Other studies have demonstrated measurable effects of deterrents (Marcus et al. 2007, McGowan et al. 2019). However, the study species in these experiments (Common Tern, Sterna hirundo and Least Tern, Sternula antillarum) rely on active nest defense (Coulson 2002). In contrast, our study species more often rely on concealment and cryptic behavior to avoid predation, using their plumage as camouflage to avoid being detected (Caro 2005, Ruiz-Rodríguez et al. 2013). For example, Lapland Longspur sit on their nests until human observers are within 5 m before flushing (G. Holmes, personal observation). Semipalmated and Least Sandpipers both rely on vegetation over their nests to conceal their presence (Cunningham et al. 2016), although once flushed, they both sometimes exhibit conspicuous “rodent-run” behaviors to distract potential predators away from the nest site (Ashkenazie and Safriel 1979). It is possible that more aggressive species that use active forms of nest defense, such as terns and gulls, may be more responsive to predators, and therefore more likely to respond to artificially elevated predation risk mimicked by deterrents. These interspecific differences in anti-predator behaviors may explain why we saw so little response to deterrents in our study species.

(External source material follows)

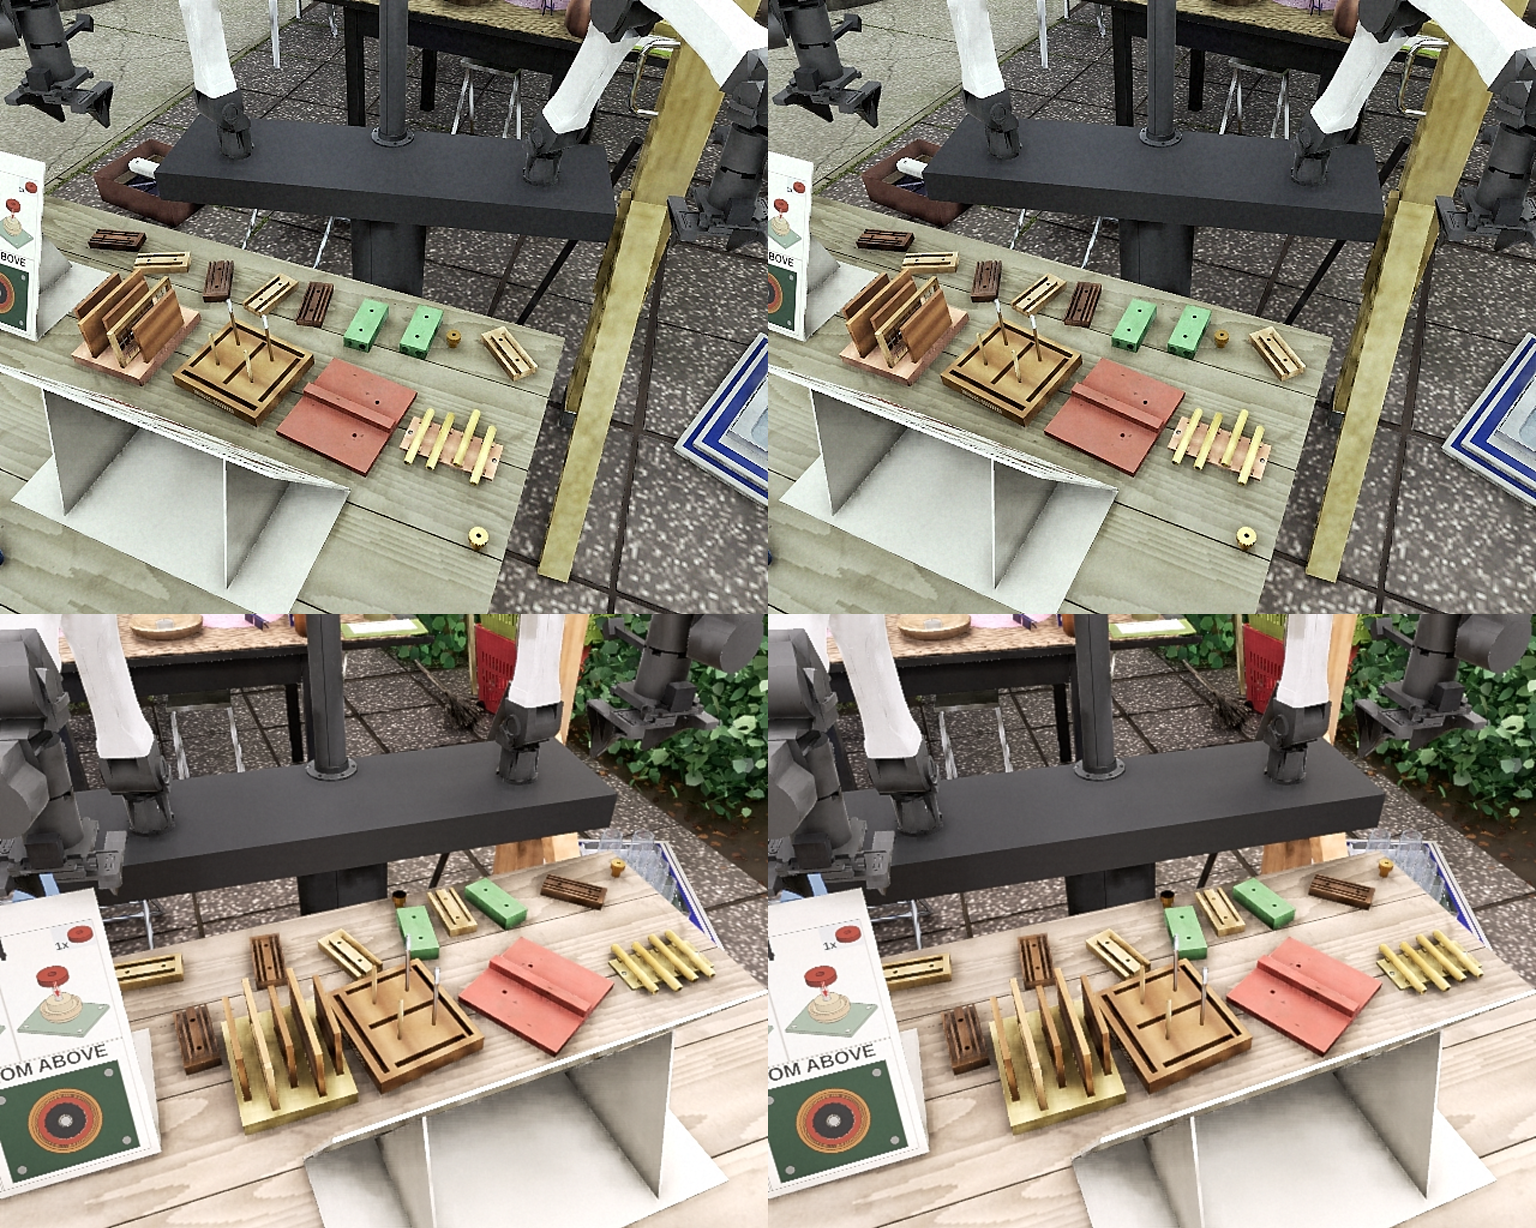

Deterrent impact on relative territory densities
Arctic-nesting species have meaningful nesting-site fidelity, returning to the same territories year after year (Gratto et al. 1985, Craig et al. 2015), and sometimes even the same nest cups (Herzog et al. 2018), potentially making it difficult to deter birds from occupying a territory that is habitually theirs. In a separate study in the same study area (S. Bonnett, personal communication), we found 7 out of 54 individuals of 4 species that we banded in 2018 returned to nest in the study area in 2019 (Lapland Longspur: 1 male, Semipalmated Sandpiper: 5 unknown sex, Least Sandpiper: 1 unknown sex). In four of six of the cases for shorebird species, birds nested in the same nest cup in both years. The single resighted Lapland Longspur male had also returned to the same territory in both years. Although weather effects in 2018 versus 2019 complicate interpretation of site fidelity in our small sample of resighting data, high site fidelity could potentially limit birds’ responsiveness to deterrents. Whatever the causes, we directly observed birds’ unwillingness to abandon their territories and nest sites because of deterrents. As additional evidence for this, we observed five Lapland Longspur nests where flash tape extended directly over the nest cups (Fig. 5). Horned Larks showed a significant reduction in relative territory density between years because of treatment use. However, Horned Larks are the least common passerine with an average of less than one pair per plot. Deterrents in theory should apply to the most common species to be effective in minimizing incidental take. Despite this apparent unresponsiveness to deterrents by shorebirds and Lapland Longspurs, we acknowledge that our study on territory densities, which treated the plot as the experimental unit (n = 15), may have lacked statistical power to detect differences. Variation in territory density across plots and years could have obscured the effects of treatment if they were subtle.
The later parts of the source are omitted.